Le jazz, ça m'a toujours un peu énervé, parce que je comparais ça à un film de David Lynch. C'est tout compliqué, il n'y a pas d'histoire, mais maudit, il y a toujours quelqu'un pour dire que c'est un supra-chef-d'oeuvre, et ça me donne l'impression qu'il y a quelque chose à comprendre que je n'ai pas compris. Que je ne me suis pas assez forcée. Pourtant, on dirait que plein de monde ont tout compris, et ça m'énerve, quand tout le monde comprend un truc sauf moi. Même chose pour le jazz: je pensais ne pas avoir compris ce qu'il y avait à comprendre dans ces notes-là qui courent partout. Mais jeudi, j'ai été voir Susie Arioli, mon premier show de jazz (n.b. hé, oh, j'ai pas payé les billets, qu'est-ce que vous pensez!). C'était à Brossard (et je ferai un autre message une autre fois pour cracher mon venim sur le complexe 10-30). J'ai écouté le show au complet. J'ai regardé le monde autour. Beaucoup de têtes blanches, du monde ben ordinaire. Des madames pis des messieurs de la banlieue. Ils applaudissaient après des solos de contrebasse comme je crie après un solo de guit' dans un show rock. Ils restaient tous immobiles sur leur chaise alors que même moi qui ne danse pas aurait sûrement piétiner des petits moves de swing sur place. Ils méditaient les paroles alors que je les aurais chantées en même temps. Et je sais que l'univers du jazz au complet ne se résume pas à un show de Susie Arioli, mais le jazz m'a paru beaucoup moins snob, tout d'un coup. Il y a des musiques qu'on contemple, et des musiques qu'on vit. Et de la musique qui se contemple, des fois ça se vit mal, et des musiques qu'on vit, des fois ça se contemple mal. Et c'est pas parce qu'on contemple qu'on est snob. Et c'est pas parce qu'on vit qu'on n'a rien compris.
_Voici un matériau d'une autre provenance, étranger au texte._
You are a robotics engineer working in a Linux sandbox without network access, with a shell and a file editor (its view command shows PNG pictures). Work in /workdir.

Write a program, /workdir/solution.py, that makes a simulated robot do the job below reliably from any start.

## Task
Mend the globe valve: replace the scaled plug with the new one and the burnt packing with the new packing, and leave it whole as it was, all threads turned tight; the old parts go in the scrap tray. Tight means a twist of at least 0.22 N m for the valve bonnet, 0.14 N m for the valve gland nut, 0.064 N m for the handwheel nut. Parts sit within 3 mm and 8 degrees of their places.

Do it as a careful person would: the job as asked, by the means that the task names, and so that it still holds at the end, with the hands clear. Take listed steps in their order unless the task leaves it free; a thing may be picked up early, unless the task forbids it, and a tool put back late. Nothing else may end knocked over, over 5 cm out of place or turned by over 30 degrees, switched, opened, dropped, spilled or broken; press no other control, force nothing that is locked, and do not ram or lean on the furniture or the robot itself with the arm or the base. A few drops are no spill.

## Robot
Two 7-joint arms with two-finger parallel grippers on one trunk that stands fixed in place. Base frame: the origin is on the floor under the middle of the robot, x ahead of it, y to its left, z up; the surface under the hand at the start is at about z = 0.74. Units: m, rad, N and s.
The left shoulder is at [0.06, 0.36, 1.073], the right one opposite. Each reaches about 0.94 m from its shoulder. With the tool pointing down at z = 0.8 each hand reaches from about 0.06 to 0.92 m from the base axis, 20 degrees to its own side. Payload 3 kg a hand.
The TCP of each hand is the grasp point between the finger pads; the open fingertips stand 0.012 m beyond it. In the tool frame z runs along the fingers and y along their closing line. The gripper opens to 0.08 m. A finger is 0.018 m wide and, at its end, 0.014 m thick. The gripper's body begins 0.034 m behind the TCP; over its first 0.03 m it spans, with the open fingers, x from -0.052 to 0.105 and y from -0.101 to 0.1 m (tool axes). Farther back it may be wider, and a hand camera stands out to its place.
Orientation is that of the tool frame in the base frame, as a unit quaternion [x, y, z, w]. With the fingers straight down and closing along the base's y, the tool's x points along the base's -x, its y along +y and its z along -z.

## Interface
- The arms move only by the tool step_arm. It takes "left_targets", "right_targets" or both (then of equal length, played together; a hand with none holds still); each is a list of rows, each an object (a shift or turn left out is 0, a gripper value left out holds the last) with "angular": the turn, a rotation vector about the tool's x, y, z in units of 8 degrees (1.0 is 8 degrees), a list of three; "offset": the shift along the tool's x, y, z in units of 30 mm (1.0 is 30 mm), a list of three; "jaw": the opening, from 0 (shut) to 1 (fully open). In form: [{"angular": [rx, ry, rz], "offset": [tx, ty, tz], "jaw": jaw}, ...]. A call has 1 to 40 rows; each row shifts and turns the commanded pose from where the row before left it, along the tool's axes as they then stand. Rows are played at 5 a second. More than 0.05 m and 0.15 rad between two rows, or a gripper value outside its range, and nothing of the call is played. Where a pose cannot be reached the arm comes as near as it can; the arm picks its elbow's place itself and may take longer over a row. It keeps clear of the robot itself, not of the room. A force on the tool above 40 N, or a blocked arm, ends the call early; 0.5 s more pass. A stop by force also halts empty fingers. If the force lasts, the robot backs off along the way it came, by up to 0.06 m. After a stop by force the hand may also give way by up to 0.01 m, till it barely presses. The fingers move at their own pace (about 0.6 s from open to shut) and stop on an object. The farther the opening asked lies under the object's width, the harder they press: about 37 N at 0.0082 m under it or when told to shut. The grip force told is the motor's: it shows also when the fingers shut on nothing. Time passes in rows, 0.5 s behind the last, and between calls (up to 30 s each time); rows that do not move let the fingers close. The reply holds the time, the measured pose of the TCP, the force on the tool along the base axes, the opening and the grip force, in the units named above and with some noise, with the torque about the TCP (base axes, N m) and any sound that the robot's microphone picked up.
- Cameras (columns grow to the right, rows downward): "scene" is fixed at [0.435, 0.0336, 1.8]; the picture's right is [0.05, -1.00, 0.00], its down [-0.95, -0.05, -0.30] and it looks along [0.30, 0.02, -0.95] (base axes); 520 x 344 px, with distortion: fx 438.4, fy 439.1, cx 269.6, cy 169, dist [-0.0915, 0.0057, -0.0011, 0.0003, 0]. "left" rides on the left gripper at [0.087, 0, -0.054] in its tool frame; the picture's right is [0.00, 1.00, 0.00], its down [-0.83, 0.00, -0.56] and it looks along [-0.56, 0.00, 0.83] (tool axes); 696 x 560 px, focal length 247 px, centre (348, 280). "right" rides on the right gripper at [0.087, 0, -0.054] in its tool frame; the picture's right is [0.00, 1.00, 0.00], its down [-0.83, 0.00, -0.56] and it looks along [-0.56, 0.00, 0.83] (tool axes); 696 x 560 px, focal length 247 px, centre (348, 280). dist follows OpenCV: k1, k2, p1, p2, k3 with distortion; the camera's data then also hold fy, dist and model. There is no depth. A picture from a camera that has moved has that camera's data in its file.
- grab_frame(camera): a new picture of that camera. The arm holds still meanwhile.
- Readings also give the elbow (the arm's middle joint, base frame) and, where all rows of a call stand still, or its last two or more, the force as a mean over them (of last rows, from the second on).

Moi, personnellement, la musique qui se contemple, je garderai ça pour mes vieux jours, alors que j'aurai plus d'années derrière que devant, et que j'aurai quelque chose à méditer en regardant la pluie tomber. Pour l'instant, j'ai hâte de voir Gene Simmons cracher sa langue, des fontaines de feu exploser sur scène, un gros KISS écrit avec des milliers d'ampoules qui brillent, un stade au complet qui scande des paroles, tout qui vibre tellement c'est fort. J'ai vingt-cinq ans, et j'ai le goût de vivre.
1 commentaire:
Ok alors Elyse et moi on t'amène sur St-Denis au bar de jazz où on a l'habitude de baver sur les musiciens, où le vin est super cher mais on a nos visas et où on n'est pas certaines de comprendre ce qui se passe mais on aime ça.
Le meilleur bar jazz snob avec pas d'histoire.